Мы собрались уйти, но к нам какой-то скользящей, танцующей походкой подбежал прилизанный, с идеальным прямым пробором, в хорошем костюме, в белоснежной рубашке и модном галстуке джентльмен. Его наметанный глаз ухватил в этой толпе двух военных в длинных шинелях, с оружием.
— Что вам угодно, товарищи?
— А вы кто? — оглядывая его с головы до ног, спросил я.
— Моя фамилия Калужский, — он шаркает ножкой, — я управделами курсов.
— Отлично, — протянул неопределенно Фроленко и зачем-то многозначительно посмотрел на меня. — А как фамилия директора ваших курсов?
— Кресин! — с готовностью ответил Калужский. — Михаил Леонтьевич Кресин.
— А где он?
— Он — там. — Калужский показал на дверь, в которую входили люди из очереди. — Он вам нужен? Он с комиссией проводит конкурс. — Калужский смотрел на нас выжидающе. — Вам вызвать его сюда?

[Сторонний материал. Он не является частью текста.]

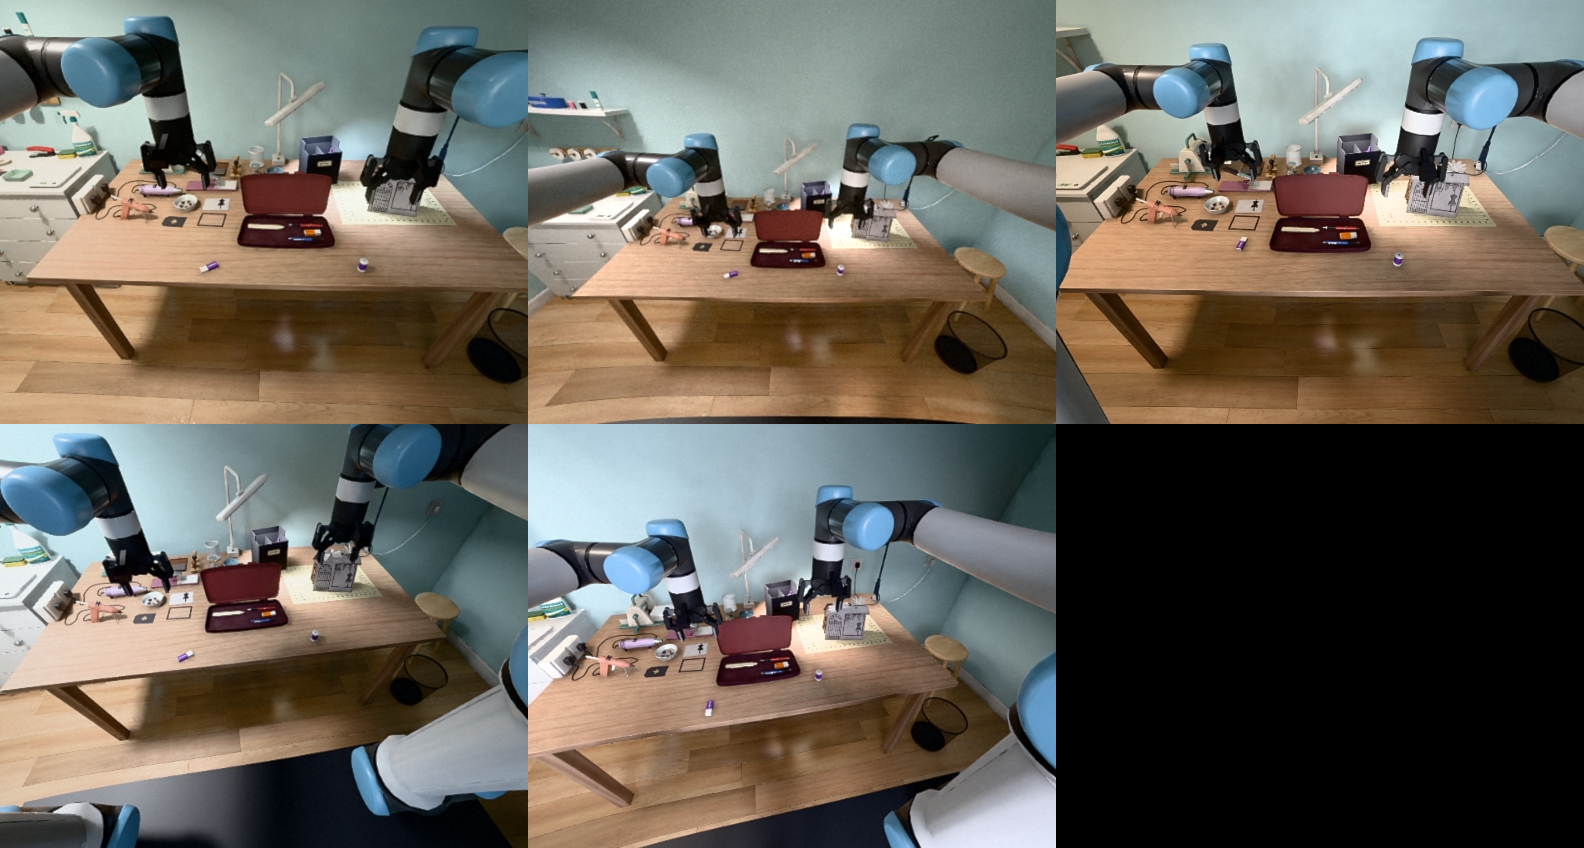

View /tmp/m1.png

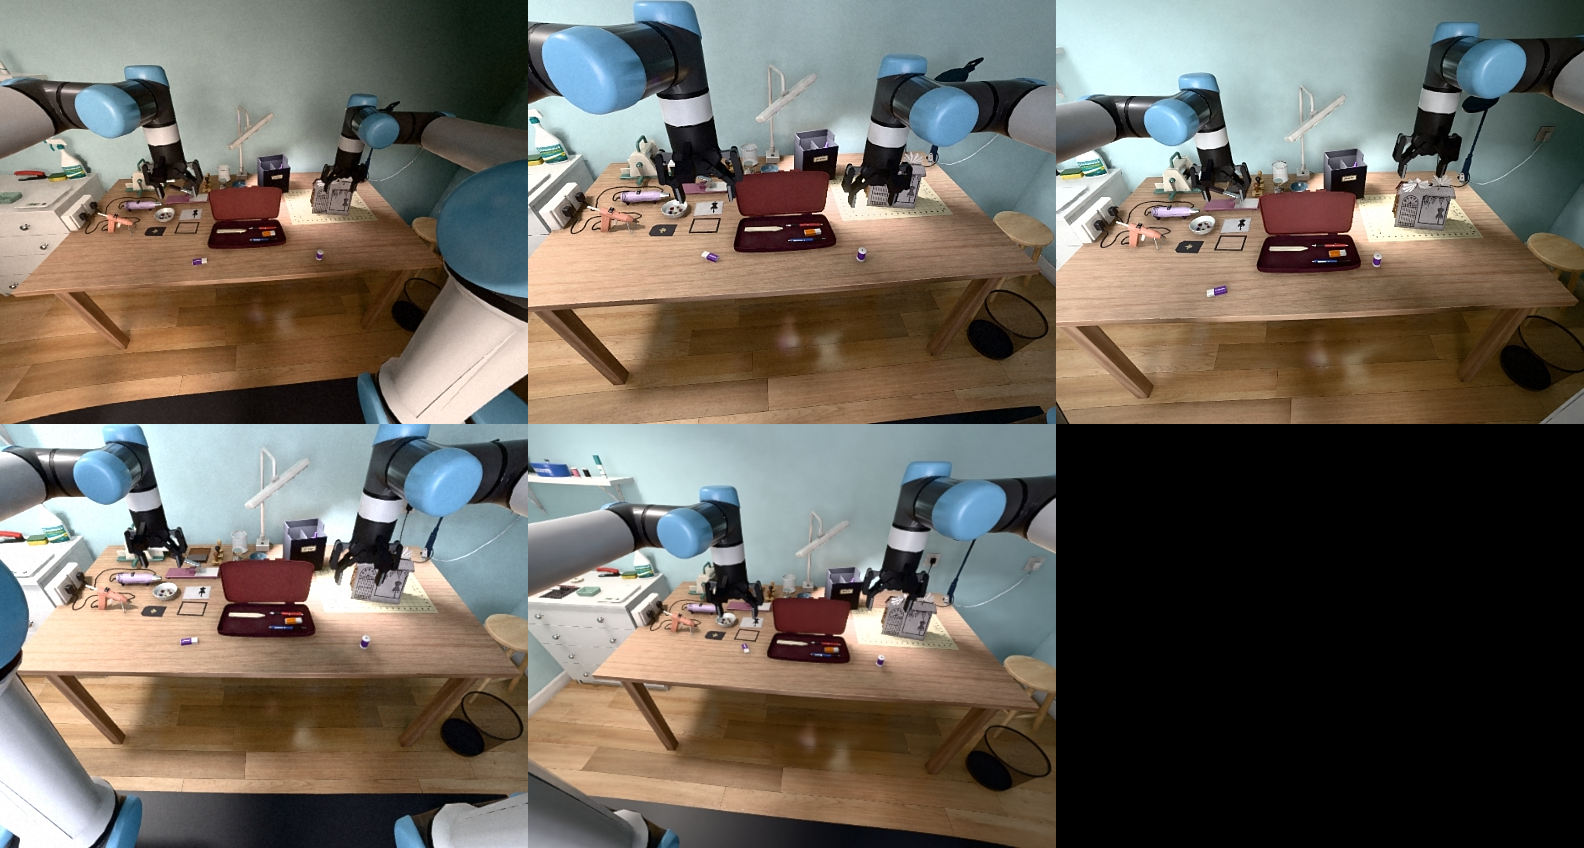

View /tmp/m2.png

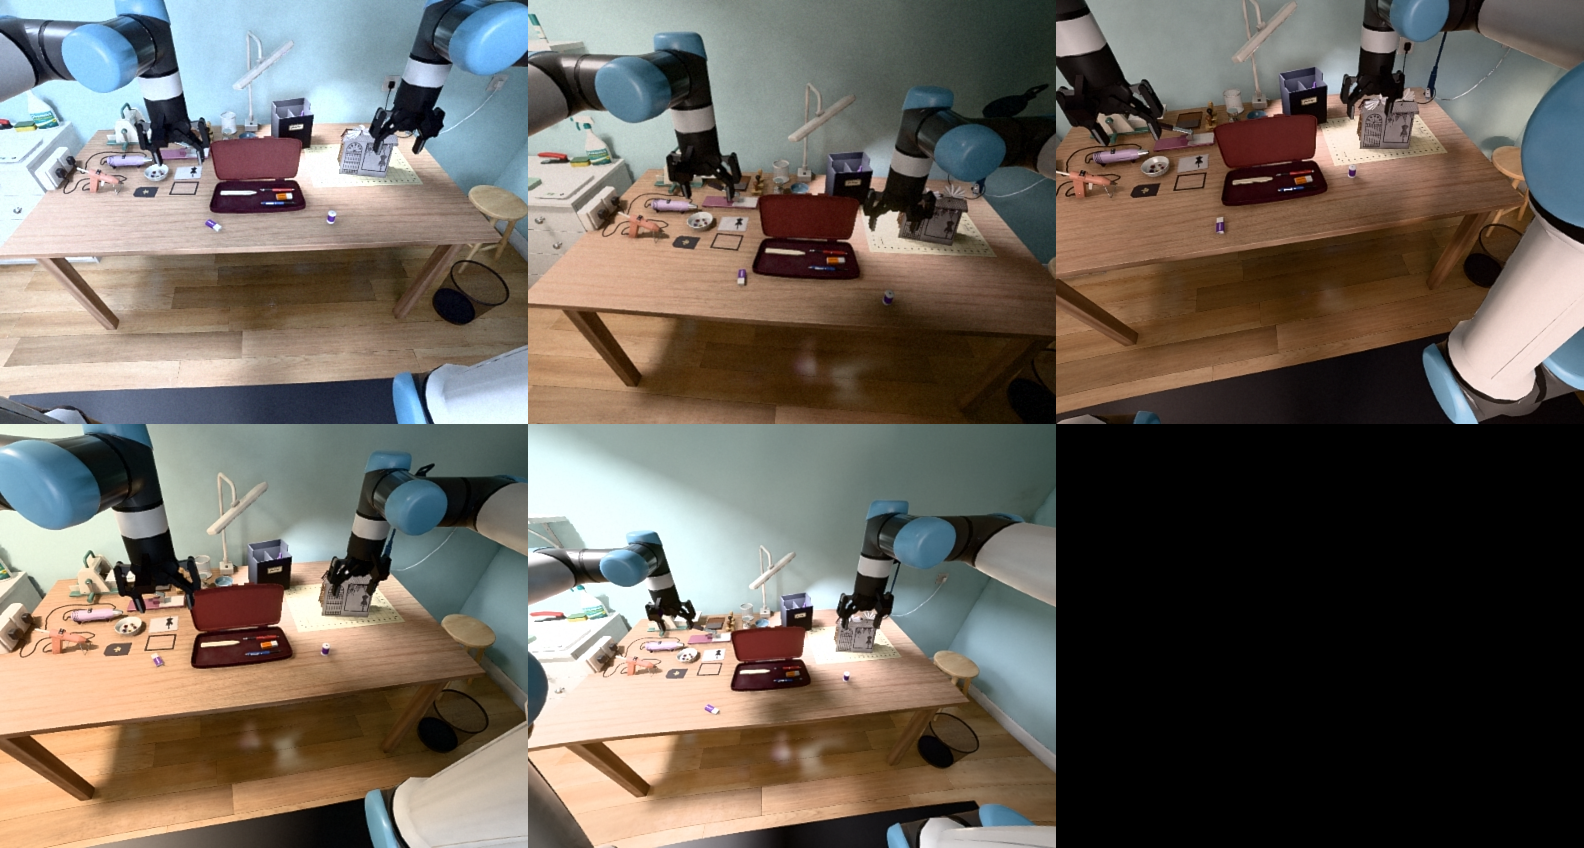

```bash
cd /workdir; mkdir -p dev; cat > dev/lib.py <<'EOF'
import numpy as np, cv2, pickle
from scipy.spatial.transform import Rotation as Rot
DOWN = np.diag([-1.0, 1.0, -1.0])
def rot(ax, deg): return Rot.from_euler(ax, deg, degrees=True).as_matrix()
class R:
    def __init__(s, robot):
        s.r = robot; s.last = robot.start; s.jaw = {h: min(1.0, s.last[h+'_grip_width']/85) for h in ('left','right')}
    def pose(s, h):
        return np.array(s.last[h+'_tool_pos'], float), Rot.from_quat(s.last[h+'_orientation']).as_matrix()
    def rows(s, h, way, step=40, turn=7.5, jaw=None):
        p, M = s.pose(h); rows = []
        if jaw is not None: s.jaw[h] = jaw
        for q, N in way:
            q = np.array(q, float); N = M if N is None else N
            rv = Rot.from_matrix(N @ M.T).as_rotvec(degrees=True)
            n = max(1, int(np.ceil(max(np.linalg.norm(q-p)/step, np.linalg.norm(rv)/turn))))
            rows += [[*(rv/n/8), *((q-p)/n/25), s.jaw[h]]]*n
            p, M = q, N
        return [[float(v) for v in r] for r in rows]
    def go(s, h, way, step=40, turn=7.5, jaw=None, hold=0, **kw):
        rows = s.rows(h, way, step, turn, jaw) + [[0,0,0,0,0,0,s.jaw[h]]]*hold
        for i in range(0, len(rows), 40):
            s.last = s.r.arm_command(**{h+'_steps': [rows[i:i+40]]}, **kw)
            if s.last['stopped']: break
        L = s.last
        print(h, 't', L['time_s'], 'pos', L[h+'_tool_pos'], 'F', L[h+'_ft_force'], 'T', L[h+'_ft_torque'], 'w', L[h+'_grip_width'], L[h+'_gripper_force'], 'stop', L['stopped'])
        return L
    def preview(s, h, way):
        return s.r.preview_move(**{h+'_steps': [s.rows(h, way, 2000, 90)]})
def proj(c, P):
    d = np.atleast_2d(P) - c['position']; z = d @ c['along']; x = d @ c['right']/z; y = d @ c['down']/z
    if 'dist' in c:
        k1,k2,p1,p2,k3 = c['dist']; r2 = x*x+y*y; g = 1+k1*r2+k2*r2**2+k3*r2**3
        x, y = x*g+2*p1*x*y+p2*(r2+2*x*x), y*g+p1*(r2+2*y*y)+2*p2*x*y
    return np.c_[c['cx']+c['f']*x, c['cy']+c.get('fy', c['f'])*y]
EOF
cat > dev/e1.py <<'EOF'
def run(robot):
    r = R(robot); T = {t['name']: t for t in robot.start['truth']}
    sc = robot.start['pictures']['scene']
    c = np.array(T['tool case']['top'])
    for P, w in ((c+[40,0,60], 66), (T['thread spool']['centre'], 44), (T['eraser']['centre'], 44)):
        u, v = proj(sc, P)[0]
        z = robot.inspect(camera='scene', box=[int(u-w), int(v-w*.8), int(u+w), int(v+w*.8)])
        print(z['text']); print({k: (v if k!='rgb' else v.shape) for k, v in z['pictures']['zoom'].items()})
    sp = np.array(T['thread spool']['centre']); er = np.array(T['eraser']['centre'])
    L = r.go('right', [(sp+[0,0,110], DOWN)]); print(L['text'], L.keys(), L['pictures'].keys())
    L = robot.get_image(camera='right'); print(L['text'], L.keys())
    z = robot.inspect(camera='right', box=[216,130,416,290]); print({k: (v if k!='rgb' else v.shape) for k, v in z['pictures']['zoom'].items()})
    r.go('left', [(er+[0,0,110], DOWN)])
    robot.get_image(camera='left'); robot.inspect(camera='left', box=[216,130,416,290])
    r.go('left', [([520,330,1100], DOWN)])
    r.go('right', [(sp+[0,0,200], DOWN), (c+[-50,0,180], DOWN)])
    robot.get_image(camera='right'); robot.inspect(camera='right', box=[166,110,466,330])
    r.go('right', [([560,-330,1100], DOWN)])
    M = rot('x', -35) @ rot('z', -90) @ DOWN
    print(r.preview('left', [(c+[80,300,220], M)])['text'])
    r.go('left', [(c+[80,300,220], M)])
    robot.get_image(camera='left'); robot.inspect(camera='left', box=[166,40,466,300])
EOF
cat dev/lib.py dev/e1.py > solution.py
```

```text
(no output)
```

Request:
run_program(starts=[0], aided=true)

Или вы пройдете туда?
Мы переглянулись. Фроленко сказал:
— Подождите минуточку, — и отвел меня в сторону.
Глядя на стоящего в отдалении Калужского, тихо предложил:
— Надо воспользоваться, смотри какой любезный.
Я согласился: воспользуемся.
Мы подошли к Калужскому. Я говорю:
— Мы пройдем туда. Да вы не волнуйтесь, мы по совершенно безобидному делу.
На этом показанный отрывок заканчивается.